Big international companies buying top Vietnamese brands
VietNamNet Bridge - Strong Vietnamese brands, one after another, have fallen into the hands of foreign international groups, a number of analysts have said. 
Vietnam, strong brands, M&A

In late 2014, for example, Kinh Do Group held an extraordinary shareholders’ meeting to discuss the sale of 80 percent of sweets manufacturing division to foreign investor Mondelez International, while the remaining 20 percent is expected to be sold in the next 12 months. With the VND8 trillion deal, Kinh Do has officially quit the sweets market.

In December 2012, shareholders of Prime Group unexpectedly earned big money thanks to the Siam Cement Group (SCG), which spent $240 million, or VND5 trillion, to buy 85 percent of the building materials manufacturer.

In 2013, Do Thi Kim Lien, the founder of AAA insurance, decided to sell the remaining 30 percent of AAA’s shares to Australian IAG Group, though she “could see bright prospects for AAA ahead”.

In early 2015, a Thai retailer revealed that it had bought 49 percent of shares of a Vietnamese home appliance distribution chain.

Most recently, according to Japan Times, Fivimart, owned Nhat Nam, and Citimart, owned by Dong Hung, two well known brands in Hanoi and HCM City, have sold 30 percent and 49 percent of shares, respectively, to Aeon, a leading Japanese retail group.

WSJ has reported that ThaiBev plans to spend $1 billion to acquire 40 percent of Sabeco, the Vietnamese largest beverage manufacturer. Singha Corp, also from Thailand, is also eyeing Sabeco’s shares.

Prior to that, ThaiBev had acquired 11 percent of Vinamilk, the largest Vietnamese dairy producer.

The deals, in the eyes of many people, show the great successes made by Vietnamese businessmen, because they brought big money to the brands’ owners. 

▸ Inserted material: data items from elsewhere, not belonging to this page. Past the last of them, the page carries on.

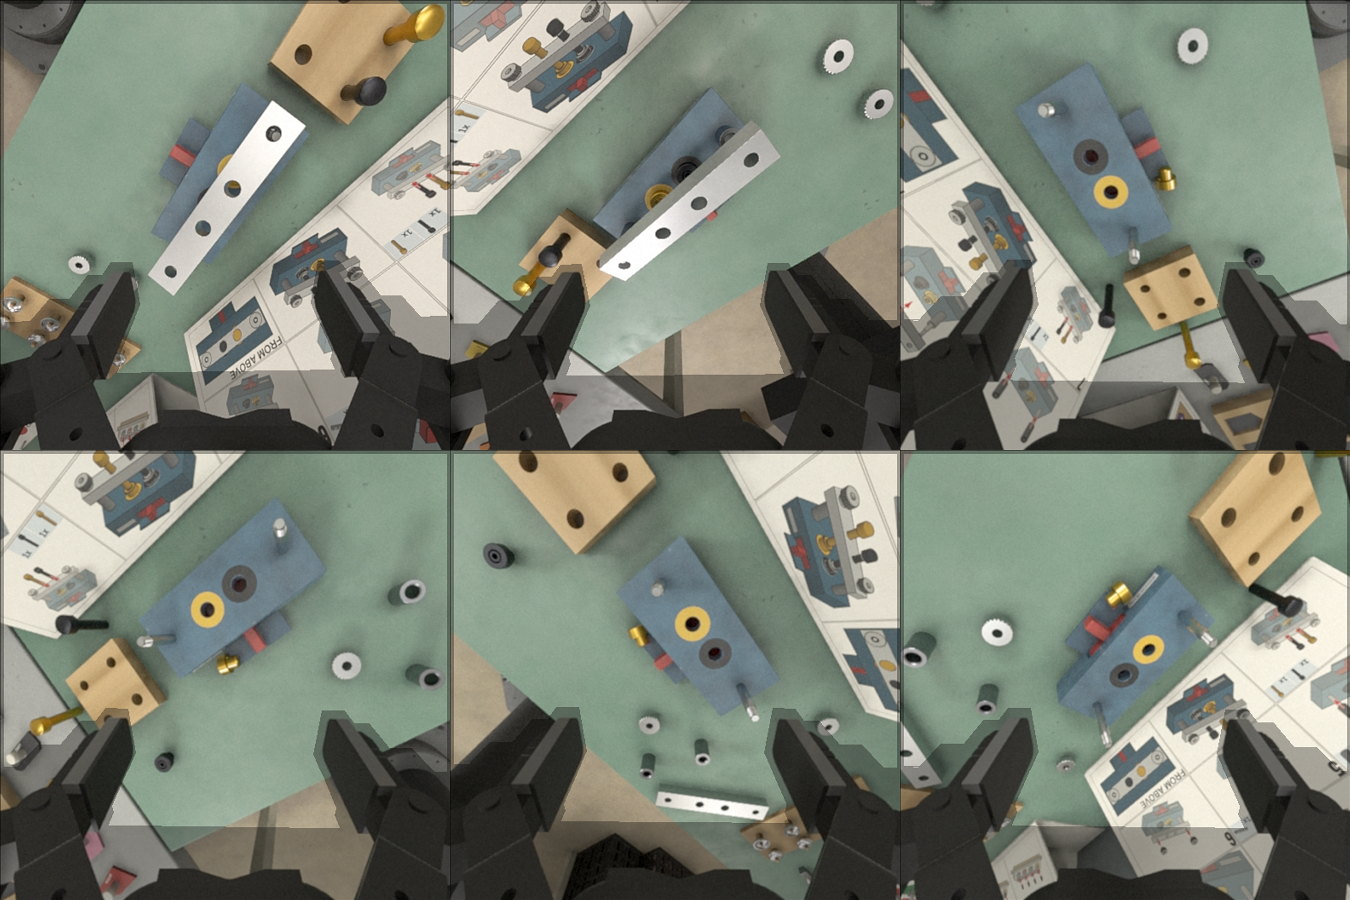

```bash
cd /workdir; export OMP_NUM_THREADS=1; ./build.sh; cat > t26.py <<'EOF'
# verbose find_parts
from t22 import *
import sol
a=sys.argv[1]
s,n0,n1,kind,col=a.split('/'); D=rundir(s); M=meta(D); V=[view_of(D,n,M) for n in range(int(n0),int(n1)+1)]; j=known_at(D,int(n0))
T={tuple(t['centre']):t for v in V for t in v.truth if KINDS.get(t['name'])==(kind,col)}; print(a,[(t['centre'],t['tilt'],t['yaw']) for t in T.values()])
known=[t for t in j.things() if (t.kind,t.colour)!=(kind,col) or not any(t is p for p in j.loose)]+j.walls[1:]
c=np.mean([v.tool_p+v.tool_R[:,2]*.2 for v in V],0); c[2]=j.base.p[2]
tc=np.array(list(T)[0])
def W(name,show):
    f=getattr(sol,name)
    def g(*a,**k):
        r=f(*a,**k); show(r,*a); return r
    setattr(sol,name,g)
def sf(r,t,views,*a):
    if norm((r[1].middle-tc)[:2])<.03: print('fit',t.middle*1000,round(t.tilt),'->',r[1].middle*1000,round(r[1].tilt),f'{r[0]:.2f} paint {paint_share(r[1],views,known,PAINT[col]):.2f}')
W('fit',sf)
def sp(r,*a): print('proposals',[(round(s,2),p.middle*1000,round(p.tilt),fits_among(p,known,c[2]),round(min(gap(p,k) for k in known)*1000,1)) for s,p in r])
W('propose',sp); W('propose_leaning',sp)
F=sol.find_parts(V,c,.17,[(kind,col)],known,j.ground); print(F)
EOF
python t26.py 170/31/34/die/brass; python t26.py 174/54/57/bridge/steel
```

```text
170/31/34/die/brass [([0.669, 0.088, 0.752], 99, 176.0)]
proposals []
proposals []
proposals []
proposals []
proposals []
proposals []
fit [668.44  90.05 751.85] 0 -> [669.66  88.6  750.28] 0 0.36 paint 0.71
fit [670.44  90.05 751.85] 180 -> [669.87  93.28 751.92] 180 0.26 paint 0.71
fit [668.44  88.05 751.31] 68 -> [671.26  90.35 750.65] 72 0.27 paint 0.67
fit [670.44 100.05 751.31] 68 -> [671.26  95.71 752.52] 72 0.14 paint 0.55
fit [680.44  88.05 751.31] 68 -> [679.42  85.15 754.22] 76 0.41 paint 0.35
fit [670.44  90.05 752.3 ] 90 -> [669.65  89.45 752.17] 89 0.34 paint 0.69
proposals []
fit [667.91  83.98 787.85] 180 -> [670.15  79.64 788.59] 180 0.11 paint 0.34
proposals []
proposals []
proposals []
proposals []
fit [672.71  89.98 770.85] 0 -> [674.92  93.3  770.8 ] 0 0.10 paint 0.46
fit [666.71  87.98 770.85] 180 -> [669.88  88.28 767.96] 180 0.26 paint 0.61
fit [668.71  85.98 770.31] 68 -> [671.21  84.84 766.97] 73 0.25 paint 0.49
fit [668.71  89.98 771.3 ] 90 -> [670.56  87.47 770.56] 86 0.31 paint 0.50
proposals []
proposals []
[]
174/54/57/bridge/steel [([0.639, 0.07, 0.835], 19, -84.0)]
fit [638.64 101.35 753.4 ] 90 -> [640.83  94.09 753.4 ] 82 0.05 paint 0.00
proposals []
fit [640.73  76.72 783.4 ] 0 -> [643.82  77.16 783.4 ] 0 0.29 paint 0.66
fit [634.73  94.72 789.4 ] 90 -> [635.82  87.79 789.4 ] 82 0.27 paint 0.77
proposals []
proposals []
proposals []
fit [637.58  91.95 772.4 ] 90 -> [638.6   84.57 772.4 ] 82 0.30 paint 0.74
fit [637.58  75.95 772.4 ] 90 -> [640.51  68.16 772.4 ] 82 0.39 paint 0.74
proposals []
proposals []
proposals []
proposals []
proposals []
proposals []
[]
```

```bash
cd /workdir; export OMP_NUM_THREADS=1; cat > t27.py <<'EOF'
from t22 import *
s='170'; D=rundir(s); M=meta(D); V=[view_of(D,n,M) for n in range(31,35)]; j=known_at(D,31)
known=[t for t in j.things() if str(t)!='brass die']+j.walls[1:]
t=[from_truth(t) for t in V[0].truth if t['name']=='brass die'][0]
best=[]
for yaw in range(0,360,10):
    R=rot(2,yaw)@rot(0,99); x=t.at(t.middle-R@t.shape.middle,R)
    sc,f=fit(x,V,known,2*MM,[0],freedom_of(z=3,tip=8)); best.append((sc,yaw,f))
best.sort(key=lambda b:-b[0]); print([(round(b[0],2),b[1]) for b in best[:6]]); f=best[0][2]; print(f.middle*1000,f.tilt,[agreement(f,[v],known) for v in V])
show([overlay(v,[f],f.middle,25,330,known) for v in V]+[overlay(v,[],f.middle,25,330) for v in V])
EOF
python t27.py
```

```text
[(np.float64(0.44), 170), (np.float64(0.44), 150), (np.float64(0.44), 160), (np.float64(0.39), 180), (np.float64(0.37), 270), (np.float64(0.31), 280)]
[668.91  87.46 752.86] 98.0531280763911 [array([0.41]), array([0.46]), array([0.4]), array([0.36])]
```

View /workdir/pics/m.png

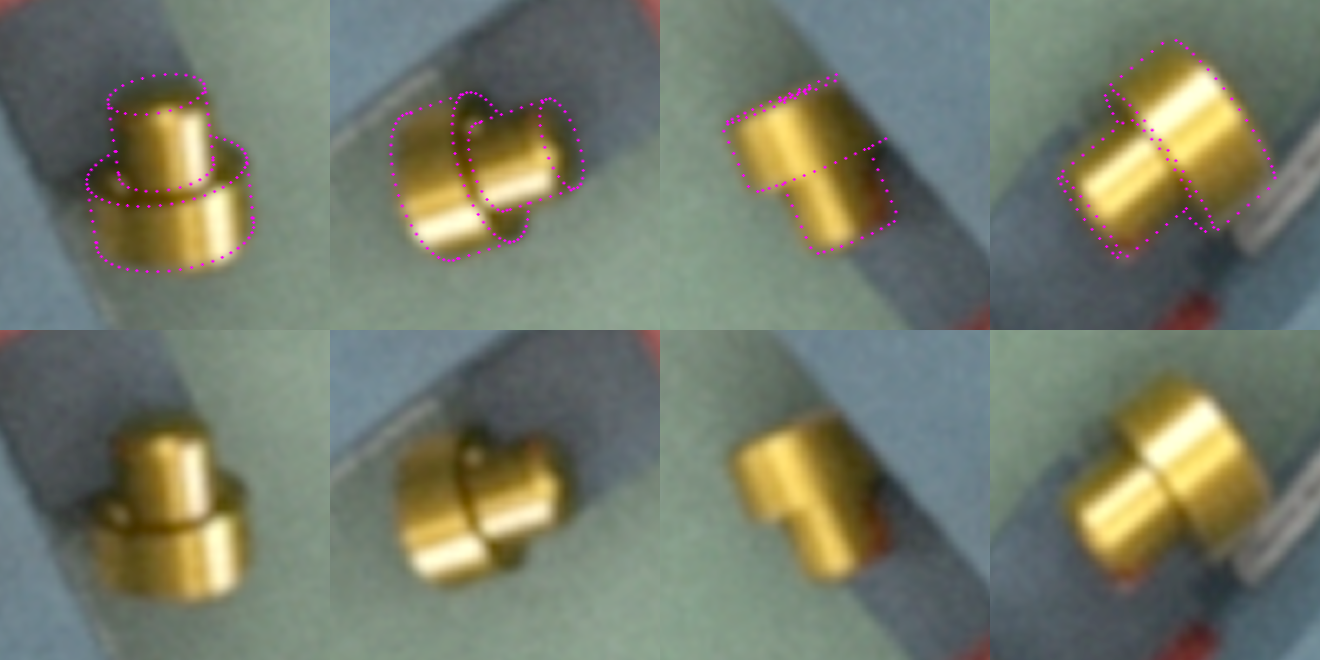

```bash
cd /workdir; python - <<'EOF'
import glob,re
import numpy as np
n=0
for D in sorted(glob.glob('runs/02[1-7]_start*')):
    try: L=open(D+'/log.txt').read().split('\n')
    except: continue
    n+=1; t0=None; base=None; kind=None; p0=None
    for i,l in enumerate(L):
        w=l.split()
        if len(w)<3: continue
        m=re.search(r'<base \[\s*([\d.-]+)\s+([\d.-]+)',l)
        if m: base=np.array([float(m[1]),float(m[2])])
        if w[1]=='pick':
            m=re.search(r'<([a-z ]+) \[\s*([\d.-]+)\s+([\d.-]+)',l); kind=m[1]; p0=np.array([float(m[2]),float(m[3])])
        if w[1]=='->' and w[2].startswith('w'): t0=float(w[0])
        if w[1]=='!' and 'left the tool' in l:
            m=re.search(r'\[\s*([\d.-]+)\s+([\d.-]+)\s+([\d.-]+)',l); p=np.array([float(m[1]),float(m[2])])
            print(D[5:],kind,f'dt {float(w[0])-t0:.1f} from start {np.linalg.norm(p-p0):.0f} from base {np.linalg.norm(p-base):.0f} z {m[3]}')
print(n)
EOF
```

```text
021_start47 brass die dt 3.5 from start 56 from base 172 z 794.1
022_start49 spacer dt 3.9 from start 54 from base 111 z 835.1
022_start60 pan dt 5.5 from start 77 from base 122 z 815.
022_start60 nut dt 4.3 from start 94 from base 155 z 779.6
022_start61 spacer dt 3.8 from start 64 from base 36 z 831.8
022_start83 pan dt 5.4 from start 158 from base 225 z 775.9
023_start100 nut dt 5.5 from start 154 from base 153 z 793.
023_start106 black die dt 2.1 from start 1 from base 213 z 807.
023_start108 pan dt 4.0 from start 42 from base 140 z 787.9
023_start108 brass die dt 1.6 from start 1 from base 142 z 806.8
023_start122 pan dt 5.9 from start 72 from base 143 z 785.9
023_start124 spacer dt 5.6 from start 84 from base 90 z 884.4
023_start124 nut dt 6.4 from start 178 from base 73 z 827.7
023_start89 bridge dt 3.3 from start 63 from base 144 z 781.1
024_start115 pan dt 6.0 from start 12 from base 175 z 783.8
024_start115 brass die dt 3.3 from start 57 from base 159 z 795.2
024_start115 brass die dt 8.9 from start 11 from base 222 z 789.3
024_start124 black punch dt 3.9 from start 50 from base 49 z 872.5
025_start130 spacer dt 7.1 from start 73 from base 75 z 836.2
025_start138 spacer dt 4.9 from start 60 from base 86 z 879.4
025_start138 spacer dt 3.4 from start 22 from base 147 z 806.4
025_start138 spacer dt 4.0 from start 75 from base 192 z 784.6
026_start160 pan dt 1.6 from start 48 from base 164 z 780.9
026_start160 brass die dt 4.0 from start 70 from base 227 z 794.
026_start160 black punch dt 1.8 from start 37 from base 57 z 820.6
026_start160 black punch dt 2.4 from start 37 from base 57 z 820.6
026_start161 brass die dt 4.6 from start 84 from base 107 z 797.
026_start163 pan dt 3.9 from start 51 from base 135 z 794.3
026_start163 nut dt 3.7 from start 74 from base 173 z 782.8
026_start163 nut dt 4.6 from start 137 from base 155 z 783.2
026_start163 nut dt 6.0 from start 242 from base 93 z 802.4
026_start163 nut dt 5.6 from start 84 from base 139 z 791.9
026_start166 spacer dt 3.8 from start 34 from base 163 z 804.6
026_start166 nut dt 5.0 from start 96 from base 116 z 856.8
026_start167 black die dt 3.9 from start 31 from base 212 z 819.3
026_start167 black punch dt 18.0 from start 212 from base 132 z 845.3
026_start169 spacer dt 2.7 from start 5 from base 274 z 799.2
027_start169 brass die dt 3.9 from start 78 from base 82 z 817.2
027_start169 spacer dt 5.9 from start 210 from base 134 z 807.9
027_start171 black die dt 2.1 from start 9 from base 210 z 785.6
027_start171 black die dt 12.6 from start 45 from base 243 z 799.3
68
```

However, in the eyes of many analysts, the deals show the lack of long-term vision of Vietnamese business people, who have sold their best brands to foreigners after many years of building them.

That could be why many Kinh Do shareholders decided to sell shares in large quantities and say “goodbye” to the group, thus causing Kinh Do’s share prices to fall dramatically from VND65,000 per share to VND45,000 within three months, even though Kinh Do bought treasury stocks and offered attractive dividends at 200 percent.

Sources said that Minh Phu Seafood Company, the “shrimp King” with no rival in the international market, may be sold to foreign investors following a decision to delist from the stock market.

A branding expert noted that Vietnamese brands are now absent in many business fields, and that it is foreign brands which are the major players in many fields. He fears that in the future, the rules of the game will be set by foreign players.